In terms of safety, the main adverse events in the digital intervention groups were sensations of hunger (5%) and dizziness (3%). The main adverse events in the metformin groups were gastrointestinal treatment–emergent adverse events (30%). Overall, the digital intervention was found to have fewer side effects, which is advantageous. In the satisfaction questionnaire, most of the patients who completed the follow-up of the digital intervention were satisfied with this treatment and would recommend it to other patients with PCOS. On the basis of the questionnaire’s results, the patients believed that the digital intervention could provide a more thorough understanding of PCOS, solve PCOS-related issues, and save more time. This suggests that the digital intervention is feasible and beneficial while saving doctors’ time and being beneficial for more patients with PCOS. Regarding adherence, while the digital intervention helped patients follow through on lifestyle modifications more successfully, metformin adherence outperformed the digital intervention.
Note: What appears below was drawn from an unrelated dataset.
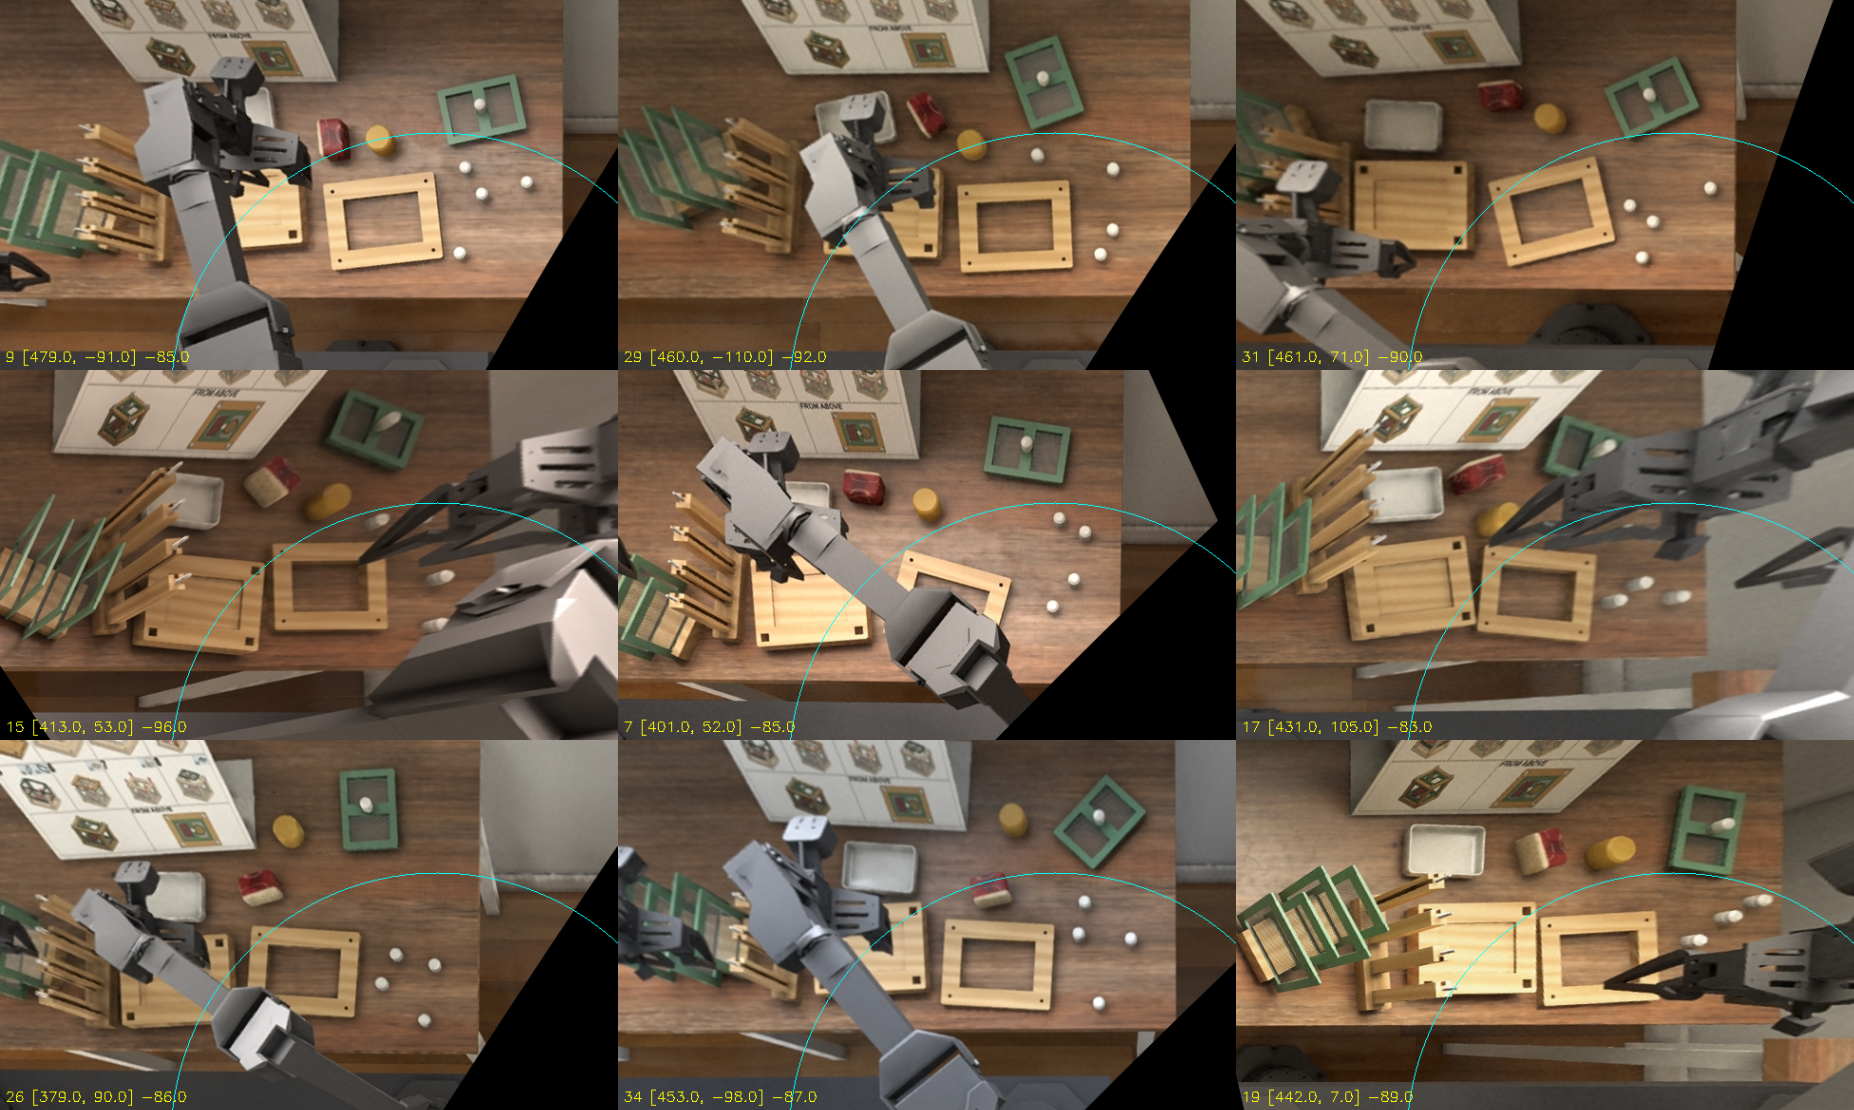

In the digital intervention group, 81% of patients felt that the coaching was most effective. In previous studies, for women with overweight or obesity and PCOS, lifestyle therapies with added SMS text messaging assistance appear to aid in enhancing physical fitness, activity, and aerobic capacity as well as minimize sedentary behavior. It shows that supervision and communication play an important role in maintaining a healthy lifestyle.

However, this study has several limitations. First, the selected population had insulin-resistant PCOS and thus does not represent the entire population. Second, sex hormone indicators were not monitored during menstruation, which affected the judgment of sex hormone results. Third, the participants in this study were not blind, and multiple evaluations of the results increased the chances of type 1 errors. Fourth, no formal evaluation of the cost of the intervention was conducted. Finally, there is a lack of long-term follow-up data to assess whether these changes will persist over time. Thus, multicenter, large-sample studies are warranted to further elucidate the efficacy of digital intervention.

This study summarizes and confirms the feasibility and application of digital intervention for women with PCOS. The results of the study indicated that the intervention is promising in improving self-management behavior and the metabolic and reproductive features of PCOS. Furthermore, in terms of reducing waist circumference, waist-to-hip ratio, total fat mass, and DHEAS, the digital intervention was more beneficial than metformin. Regarding safety, there were fewer adverse events in the digital intervention group than the metformin group.